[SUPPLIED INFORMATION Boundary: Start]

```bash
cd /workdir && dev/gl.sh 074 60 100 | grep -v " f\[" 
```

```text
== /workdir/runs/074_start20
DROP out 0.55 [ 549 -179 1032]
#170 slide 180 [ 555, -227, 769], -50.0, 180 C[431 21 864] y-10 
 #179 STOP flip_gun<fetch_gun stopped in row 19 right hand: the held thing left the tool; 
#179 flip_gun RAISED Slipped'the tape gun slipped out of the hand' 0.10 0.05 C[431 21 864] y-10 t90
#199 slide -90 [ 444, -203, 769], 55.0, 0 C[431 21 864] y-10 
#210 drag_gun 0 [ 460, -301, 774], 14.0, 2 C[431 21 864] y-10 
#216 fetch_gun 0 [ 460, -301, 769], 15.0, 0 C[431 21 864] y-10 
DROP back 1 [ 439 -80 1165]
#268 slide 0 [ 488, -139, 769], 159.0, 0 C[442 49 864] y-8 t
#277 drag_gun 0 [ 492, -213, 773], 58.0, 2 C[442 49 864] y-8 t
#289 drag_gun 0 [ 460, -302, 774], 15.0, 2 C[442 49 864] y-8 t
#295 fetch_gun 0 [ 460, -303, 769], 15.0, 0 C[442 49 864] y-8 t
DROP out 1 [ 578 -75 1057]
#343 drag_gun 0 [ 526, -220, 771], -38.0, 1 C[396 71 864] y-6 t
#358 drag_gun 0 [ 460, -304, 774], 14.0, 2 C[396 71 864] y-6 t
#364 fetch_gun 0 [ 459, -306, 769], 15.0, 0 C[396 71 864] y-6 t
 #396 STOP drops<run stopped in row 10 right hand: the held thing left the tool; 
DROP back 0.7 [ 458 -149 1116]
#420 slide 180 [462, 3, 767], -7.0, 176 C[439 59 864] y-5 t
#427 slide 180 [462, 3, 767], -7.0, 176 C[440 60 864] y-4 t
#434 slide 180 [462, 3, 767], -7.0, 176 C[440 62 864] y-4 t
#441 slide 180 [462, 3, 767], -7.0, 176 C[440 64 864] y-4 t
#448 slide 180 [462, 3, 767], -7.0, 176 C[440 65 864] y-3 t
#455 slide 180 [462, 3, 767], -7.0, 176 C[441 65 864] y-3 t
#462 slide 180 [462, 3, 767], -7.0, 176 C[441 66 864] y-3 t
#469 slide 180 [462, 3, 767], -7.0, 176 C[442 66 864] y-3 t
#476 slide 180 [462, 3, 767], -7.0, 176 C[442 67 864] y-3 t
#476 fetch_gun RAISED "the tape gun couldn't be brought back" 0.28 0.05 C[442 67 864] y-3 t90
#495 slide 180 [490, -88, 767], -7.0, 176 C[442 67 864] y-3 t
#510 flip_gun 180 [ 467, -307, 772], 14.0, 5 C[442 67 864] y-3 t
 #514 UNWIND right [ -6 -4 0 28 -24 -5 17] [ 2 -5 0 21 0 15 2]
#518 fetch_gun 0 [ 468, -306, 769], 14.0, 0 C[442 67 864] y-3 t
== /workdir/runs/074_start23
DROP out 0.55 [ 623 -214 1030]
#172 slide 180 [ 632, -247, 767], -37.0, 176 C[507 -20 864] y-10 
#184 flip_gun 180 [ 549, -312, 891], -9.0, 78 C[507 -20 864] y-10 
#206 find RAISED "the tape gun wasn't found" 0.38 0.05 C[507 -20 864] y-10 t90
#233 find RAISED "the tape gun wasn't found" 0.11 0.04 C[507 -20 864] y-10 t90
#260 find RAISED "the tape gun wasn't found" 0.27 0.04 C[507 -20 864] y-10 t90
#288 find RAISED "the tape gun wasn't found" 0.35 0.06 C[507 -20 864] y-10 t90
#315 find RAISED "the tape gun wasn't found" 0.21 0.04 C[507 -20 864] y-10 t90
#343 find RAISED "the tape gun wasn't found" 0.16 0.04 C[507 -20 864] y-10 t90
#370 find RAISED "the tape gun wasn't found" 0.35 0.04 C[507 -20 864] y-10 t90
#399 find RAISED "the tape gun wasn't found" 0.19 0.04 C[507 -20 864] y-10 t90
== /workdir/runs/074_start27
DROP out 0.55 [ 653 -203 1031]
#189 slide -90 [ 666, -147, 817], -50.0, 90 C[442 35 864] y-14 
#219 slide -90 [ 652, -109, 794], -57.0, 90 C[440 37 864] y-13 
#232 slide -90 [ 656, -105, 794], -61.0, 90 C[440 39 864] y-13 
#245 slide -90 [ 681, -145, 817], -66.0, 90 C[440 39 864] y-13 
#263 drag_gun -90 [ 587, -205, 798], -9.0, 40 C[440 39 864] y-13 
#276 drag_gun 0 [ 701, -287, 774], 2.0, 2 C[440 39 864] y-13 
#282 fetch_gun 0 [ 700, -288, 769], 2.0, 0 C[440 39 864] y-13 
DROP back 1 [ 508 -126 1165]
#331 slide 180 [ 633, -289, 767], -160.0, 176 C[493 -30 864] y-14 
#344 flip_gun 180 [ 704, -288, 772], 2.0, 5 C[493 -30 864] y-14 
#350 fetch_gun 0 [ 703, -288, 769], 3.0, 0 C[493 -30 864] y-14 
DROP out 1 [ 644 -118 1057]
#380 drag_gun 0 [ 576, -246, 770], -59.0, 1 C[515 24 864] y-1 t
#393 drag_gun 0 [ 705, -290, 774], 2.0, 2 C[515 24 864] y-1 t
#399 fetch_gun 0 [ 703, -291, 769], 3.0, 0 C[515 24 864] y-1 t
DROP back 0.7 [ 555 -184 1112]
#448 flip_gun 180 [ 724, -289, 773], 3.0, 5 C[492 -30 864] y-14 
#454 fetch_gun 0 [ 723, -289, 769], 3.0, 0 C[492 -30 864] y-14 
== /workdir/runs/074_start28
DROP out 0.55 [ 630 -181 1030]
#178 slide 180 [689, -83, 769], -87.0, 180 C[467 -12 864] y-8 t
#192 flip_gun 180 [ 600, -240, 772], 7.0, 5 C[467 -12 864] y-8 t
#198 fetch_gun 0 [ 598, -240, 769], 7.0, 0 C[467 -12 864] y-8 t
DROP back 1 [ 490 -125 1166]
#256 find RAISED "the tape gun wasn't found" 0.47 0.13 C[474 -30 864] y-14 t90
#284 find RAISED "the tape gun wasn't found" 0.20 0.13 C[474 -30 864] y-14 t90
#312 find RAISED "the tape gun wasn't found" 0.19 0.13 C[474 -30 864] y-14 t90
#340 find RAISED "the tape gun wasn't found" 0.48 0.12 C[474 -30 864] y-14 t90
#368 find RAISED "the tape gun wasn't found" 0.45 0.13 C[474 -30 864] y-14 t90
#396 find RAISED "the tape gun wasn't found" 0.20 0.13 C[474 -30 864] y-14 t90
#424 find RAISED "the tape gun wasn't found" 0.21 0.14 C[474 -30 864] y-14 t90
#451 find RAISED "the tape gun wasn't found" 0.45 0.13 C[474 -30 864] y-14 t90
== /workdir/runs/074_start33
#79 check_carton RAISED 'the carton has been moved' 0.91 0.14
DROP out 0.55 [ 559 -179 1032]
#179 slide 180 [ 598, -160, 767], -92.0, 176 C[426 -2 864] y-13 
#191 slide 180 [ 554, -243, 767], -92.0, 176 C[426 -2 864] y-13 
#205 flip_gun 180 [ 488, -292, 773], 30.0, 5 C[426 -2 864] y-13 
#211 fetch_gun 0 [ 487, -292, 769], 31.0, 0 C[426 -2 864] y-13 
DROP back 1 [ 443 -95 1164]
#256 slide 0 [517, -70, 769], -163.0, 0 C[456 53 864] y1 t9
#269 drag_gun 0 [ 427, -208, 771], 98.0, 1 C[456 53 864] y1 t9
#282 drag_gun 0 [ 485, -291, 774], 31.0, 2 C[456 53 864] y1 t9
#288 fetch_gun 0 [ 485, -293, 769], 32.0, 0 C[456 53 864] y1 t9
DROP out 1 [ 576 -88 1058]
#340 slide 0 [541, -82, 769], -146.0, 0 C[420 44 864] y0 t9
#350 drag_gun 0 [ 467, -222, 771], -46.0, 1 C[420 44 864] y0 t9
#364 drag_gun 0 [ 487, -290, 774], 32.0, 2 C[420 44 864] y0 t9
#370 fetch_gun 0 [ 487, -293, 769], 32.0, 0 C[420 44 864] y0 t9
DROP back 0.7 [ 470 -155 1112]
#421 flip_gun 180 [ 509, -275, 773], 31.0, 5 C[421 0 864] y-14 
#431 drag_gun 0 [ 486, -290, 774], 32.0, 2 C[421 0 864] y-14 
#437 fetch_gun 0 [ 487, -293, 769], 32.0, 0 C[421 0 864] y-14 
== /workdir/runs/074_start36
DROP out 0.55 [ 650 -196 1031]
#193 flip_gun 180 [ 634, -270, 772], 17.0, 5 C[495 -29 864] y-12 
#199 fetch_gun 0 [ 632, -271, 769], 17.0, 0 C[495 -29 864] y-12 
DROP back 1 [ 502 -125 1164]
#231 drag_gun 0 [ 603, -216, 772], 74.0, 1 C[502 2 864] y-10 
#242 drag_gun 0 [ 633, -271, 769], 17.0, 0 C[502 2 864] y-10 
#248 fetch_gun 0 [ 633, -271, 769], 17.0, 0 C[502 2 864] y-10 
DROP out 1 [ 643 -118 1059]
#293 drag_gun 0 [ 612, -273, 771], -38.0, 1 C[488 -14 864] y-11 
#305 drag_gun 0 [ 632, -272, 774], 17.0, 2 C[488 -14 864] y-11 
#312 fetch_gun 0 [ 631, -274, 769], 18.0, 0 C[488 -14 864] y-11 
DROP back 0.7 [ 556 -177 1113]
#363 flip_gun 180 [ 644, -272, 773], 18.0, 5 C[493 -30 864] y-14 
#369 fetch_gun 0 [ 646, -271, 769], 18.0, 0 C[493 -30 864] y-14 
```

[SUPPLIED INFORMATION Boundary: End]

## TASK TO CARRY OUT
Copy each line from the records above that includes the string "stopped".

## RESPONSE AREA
 #179 STOP flip_gun<fetch_gun stopped in row 19 right hand: the held thing left the tool; 
 #396 STOP drops<run stopped in row 10 right hand: the held thing left the tool; 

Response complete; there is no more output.